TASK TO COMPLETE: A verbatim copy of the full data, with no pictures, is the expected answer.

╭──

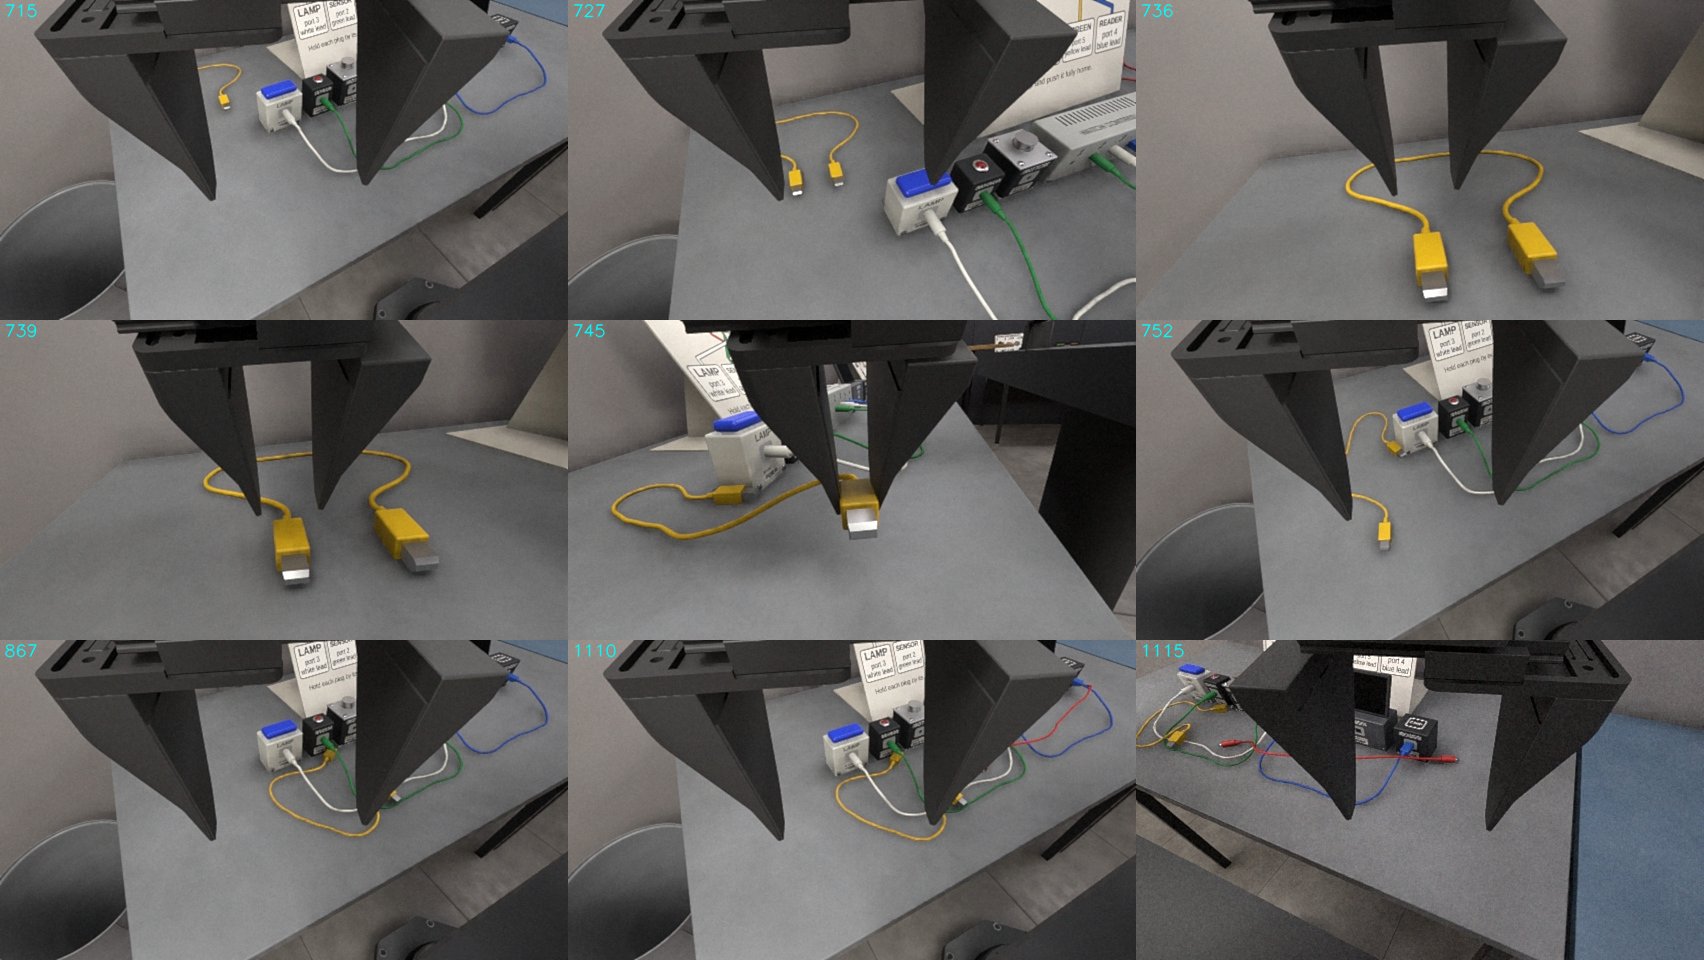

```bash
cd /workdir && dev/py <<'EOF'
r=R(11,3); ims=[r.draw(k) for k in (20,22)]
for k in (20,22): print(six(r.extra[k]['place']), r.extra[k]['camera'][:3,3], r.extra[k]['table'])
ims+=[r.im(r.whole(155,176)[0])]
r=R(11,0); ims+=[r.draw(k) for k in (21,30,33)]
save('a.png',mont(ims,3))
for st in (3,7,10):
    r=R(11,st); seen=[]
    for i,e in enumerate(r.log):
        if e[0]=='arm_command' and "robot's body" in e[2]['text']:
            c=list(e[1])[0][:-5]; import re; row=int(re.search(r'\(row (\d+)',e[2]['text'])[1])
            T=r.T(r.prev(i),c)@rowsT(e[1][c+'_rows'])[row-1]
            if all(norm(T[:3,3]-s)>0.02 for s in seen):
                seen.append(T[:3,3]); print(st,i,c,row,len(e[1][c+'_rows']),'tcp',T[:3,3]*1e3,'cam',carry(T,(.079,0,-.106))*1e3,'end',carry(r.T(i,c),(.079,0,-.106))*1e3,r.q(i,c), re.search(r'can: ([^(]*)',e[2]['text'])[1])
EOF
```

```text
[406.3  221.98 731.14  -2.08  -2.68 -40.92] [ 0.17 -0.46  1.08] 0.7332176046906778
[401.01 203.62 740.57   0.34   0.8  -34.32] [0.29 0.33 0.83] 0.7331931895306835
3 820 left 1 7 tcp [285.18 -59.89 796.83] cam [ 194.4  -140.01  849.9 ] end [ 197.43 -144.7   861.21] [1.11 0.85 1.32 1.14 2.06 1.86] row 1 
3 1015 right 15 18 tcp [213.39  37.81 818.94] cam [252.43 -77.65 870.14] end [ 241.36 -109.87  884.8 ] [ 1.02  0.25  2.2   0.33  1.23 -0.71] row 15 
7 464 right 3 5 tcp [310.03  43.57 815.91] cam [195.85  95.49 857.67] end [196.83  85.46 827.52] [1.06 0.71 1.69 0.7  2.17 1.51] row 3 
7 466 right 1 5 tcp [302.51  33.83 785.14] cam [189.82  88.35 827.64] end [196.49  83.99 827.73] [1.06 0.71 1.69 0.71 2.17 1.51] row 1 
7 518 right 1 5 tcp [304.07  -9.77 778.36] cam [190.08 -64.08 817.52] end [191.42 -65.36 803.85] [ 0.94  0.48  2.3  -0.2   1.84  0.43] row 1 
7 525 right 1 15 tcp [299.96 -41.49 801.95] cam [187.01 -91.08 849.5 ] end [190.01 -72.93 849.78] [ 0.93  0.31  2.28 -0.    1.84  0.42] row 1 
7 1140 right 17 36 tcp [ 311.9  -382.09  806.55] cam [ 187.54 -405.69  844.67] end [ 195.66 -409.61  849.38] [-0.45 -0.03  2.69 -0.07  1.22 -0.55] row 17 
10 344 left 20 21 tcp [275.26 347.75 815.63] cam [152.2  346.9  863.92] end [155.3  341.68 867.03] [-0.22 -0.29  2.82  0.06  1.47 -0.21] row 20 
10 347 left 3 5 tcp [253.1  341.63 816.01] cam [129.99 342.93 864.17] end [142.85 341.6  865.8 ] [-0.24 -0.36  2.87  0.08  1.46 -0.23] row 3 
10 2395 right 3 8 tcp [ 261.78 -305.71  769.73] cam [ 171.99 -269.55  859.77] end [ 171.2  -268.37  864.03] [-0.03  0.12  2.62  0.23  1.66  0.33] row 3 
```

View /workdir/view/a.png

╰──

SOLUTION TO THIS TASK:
```bash
cd /workdir && dev/py <<'EOF'
r=R(11,3); ims=[r.draw(k) for k in (20,22)]
for k in (20,22): print(six(r.extra[k]['place']), r.extra[k]['camera'][:3,3], r.extra[k]['table'])
ims+=[r.im(r.whole(155,176)[0])]
r=R(11,0); ims+=[r.draw(k) for k in (21,30,33)]
save('a.png',mont(ims,3))
for st in (3,7,10):
    r=R(11,st); seen=[]
    for i,e in enumerate(r.log):
        if e[0]=='arm_command' and "robot's body" in e[2]['text']:
            c=list(e[1])[0][:-5]; import re; row=int(re.search(r'\(row (\d+)',e[2]['text'])[1])
            T=r.T(r.prev(i),c)@rowsT(e[1][c+'_rows'])[row-1]
            if all(norm(T[:3,3]-s)>0.02 for s in seen):
                seen.append(T[:3,3]); print(st,i,c,row,len(e[1][c+'_rows']),'tcp',T[:3,3]*1e3,'cam',carry(T,(.079,0,-.106))*1e3,'end',carry(r.T(i,c),(.079,0,-.106))*1e3,r.q(i,c), re.search(r'can: ([^(]*)',e[2]['text'])[1])
EOF
```

```text
[406.3  221.98 731.14  -2.08  -2.68 -40.92] [ 0.17 -0.46  1.08] 0.7332176046906778
[401.01 203.62 740.57   0.34   0.8  -34.32] [0.29 0.33 0.83] 0.7331931895306835
3 820 left 1 7 tcp [285.18 -59.89 796.83] cam [ 194.4  -140.01  849.9 ] end [ 197.43 -144.7   861.21] [1.11 0.85 1.32 1.14 2.06 1.86] row 1 
3 1015 right 15 18 tcp [213.39  37.81 818.94] cam [252.43 -77.65 870.14] end [ 241.36 -109.87  884.8 ] [ 1.02  0.25  2.2   0.33  1.23 -0.71] row 15 
7 464 right 3 5 tcp [310.03  43.57 815.91] cam [195.85  95.49 857.67] end [196.83  85.46 827.52] [1.06 0.71 1.69 0.7  2.17 1.51] row 3 
7 466 right 1 5 tcp [302.51  33.83 785.14] cam [189.82  88.35 827.64] end [196.49  83.99 827.73] [1.06 0.71 1.69 0.71 2.17 1.51] row 1 
7 518 right 1 5 tcp [304.07  -9.77 778.36] cam [190.08 -64.08 817.52] end [191.42 -65.36 803.85] [ 0.94  0.48  2.3  -0.2   1.84  0.43] row 1 
7 525 right 1 15 tcp [299.96 -41.49 801.95] cam [187.01 -91.08 849.5 ] end [190.01 -72.93 849.78] [ 0.93  0.31  2.28 -0.    1.84  0.42] row 1 
7 1140 right 17 36 tcp [ 311.9  -382.09  806.55] cam [ 187.54 -405.69  844.67] end [ 195.66 -409.61  849.38] [-0.45 -0.03  2.69 -0.07  1.22 -0.55] row 17 
10 344 left 20 21 tcp [275.26 347.75 815.63] cam [152.2  346.9  863.92] end [155.3  341.68 867.03] [-0.22 -0.29  2.82  0.06  1.47 -0.21] row 20 
10 347 left 3 5 tcp [253.1  341.63 816.01] cam [129.99 342.93 864.17] end [142.85 341.6  865.8 ] [-0.24 -0.36  2.87  0.08  1.46 -0.23] row 3 
10 2395 right 3 8 tcp [ 261.78 -305.71  769.73] cam [ 171.99 -269.55  859.77] end [ 171.2  -268.37  864.03] [-0.03  0.12  2.62  0.23  1.66  0.33] row 3 
```

View /workdir/view/a.png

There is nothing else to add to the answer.